Toutefois, cet attrait militant doit également tenir compte de l’hétérogénéité des différentes situations et des difficultés et achoppements qui caractérisent les ERT. Par là même, la nécessité d’intégrer les contraintes auxquels font face ces ouvriers argentins doit pouvoir nourrir le réinvestissement des ces leçons dans la pratique, dans le soutien aux initiatives en cours (exemple des Fralib) ou en construction.
           
La prise en considération d’expériences autogestionnaires très riches (Fasinpat, Unión Solidaria de Trabajadores, Chilavert, etc.) n’a de sens que si l’on reconnaît la fragilité et la délicatesse de celles-ci, les difficultés et les contradictions de beaucoup d’autres. La construction de l’autogestion, ici ou ailleurs, est à ce prix : réinvestir et soutenir ces dynamiques sans pour autant nier leur spécificité et les tensions qui les caractérisent.

Nils Solari
(Septembre 2012)


[1] Voir compte-rendu de L. Bernardi, dans Rouge & Vert n°347, p.17et sur
http://www.alternatifs.org/wiki/index.php/Atelier_3_:_les_entreprises_r%C3%A9cup%C3%A9r%C3%A9es_en_Argentine_avec_Nils_Solari  
[2] et ne pas le confondre ainsi avec cet autre miracle que certains attribuent à l’Argentine depuis 2002 ; Voir à ce sujet : Jérémy Rubenstein  & Nils Solari, Une vision trouble du Monde sur l’Argentine, Acrimed, 23 juillet 2012 : http://www.acrimed.org/article3865.html
[3] cf.

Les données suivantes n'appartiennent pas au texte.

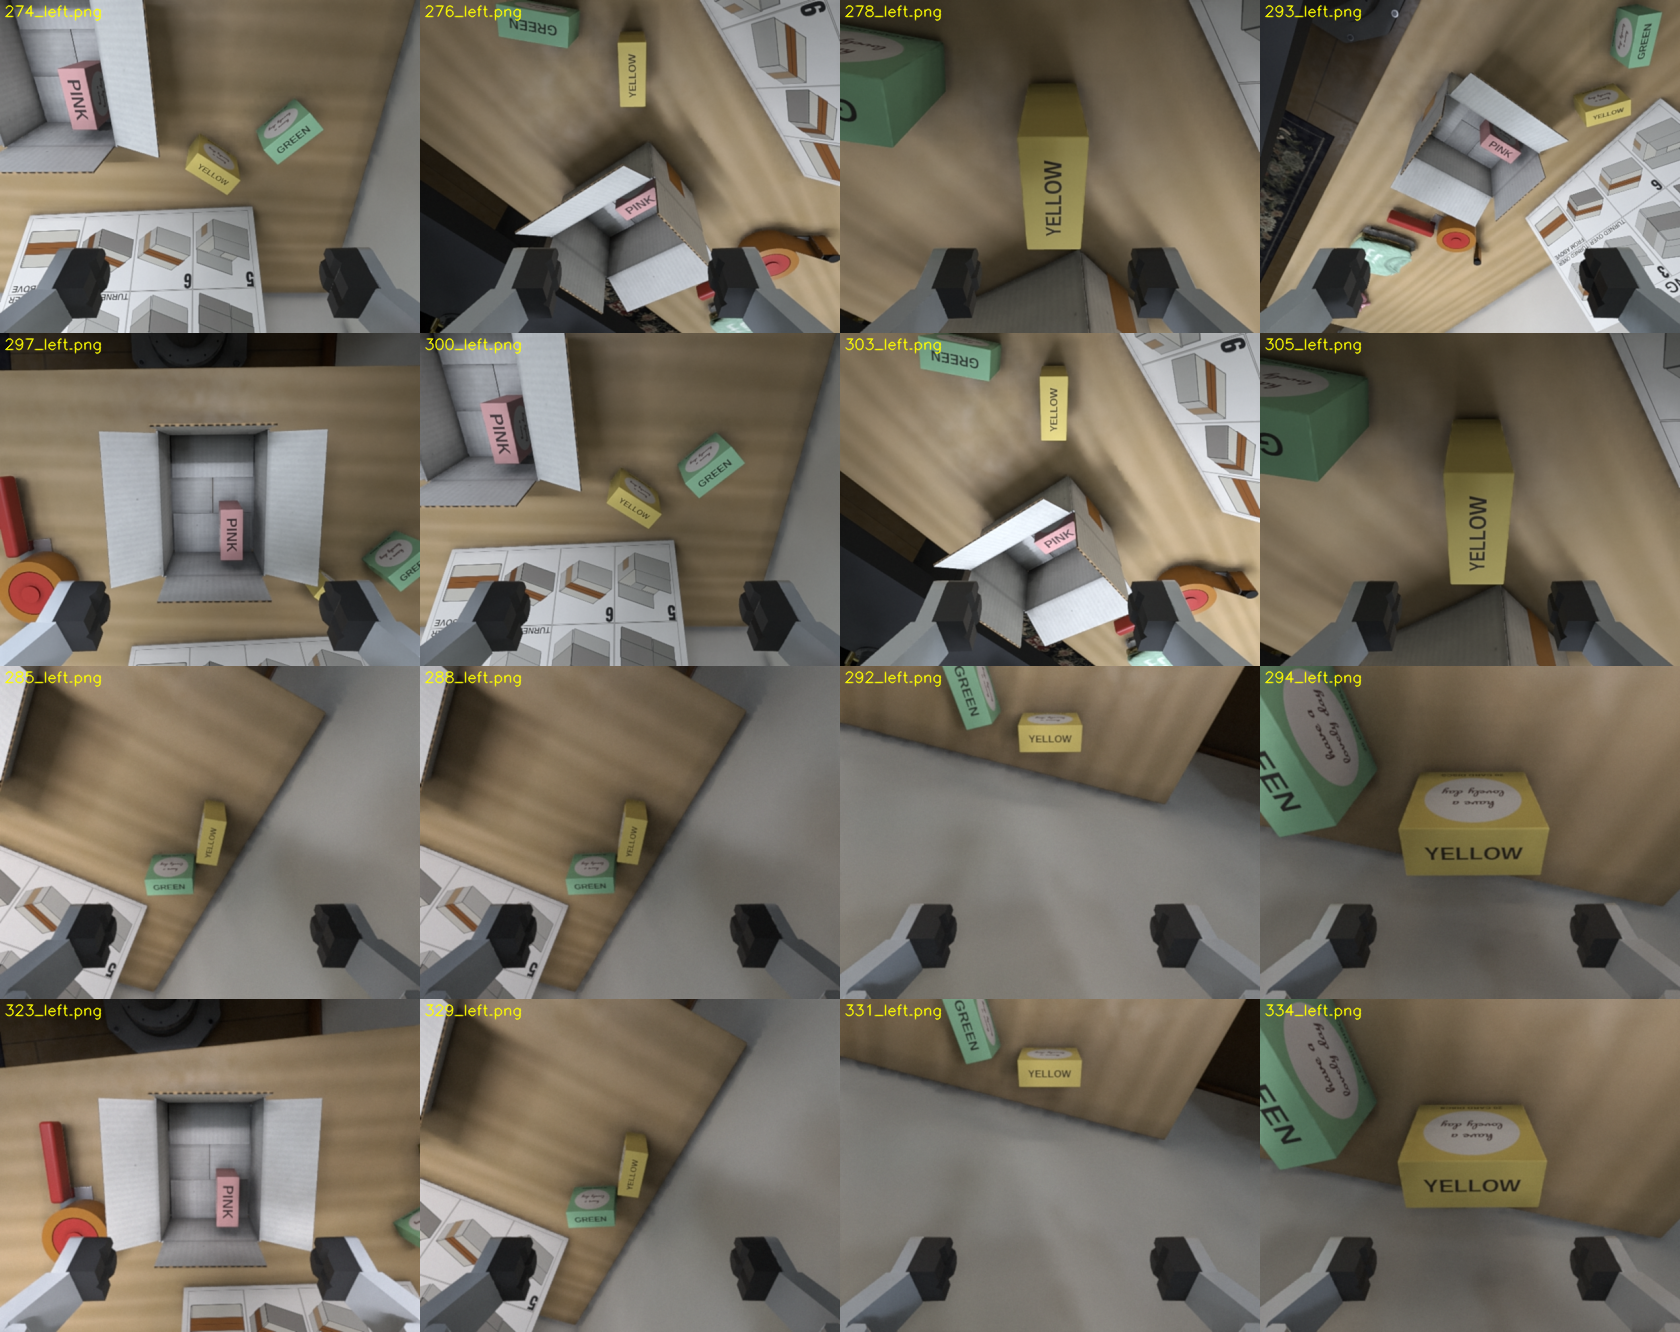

La Documentation française
[4] Frédéric Vabre : « Entreprises Autogérées : Entre Mobilisation Et Normalisation. Analyse sociopolitique des pratiques récentes de « récupération » d’unités productives en Argentine.  in L’Argentine après la débâcle, Itinéraire d’une recomposition, Diana Quattorchi Woisson (dir.), Editions Houdiard, Octobre 2007.
[5] MNER (Mouvement National des Entreprises Récupérées), MNFRT (Mouvement National des Usines Récupérées), FACTA (Fédéréation Argentine de Travailleurs Autogérés), ANTA (Association Nationale de Travailleurs Autogérés), etc.
[6] Fernández Álvarez María Inés, 2007, De la recuperación como acción a la recuperación como proceso: prácticas de movilización social y acciones estatales en torno a las recuperaciones de fábricas, cuadernos de Antropología social, N° 25.
[7] Andrés Ruggeri (dir.), Las empresas recuperadas en la Argentina: informe del segundo relevamiento del programa, programa “facultad abierta”, Universidad de Buenos Aires, Buenos Aires, 2005
[8] Voir à ce sujet : Maurice Lemoine, Face aux créanciers, effronterie argentine et frilosité grecque, Le Monde Diplomatique, Avril 2012.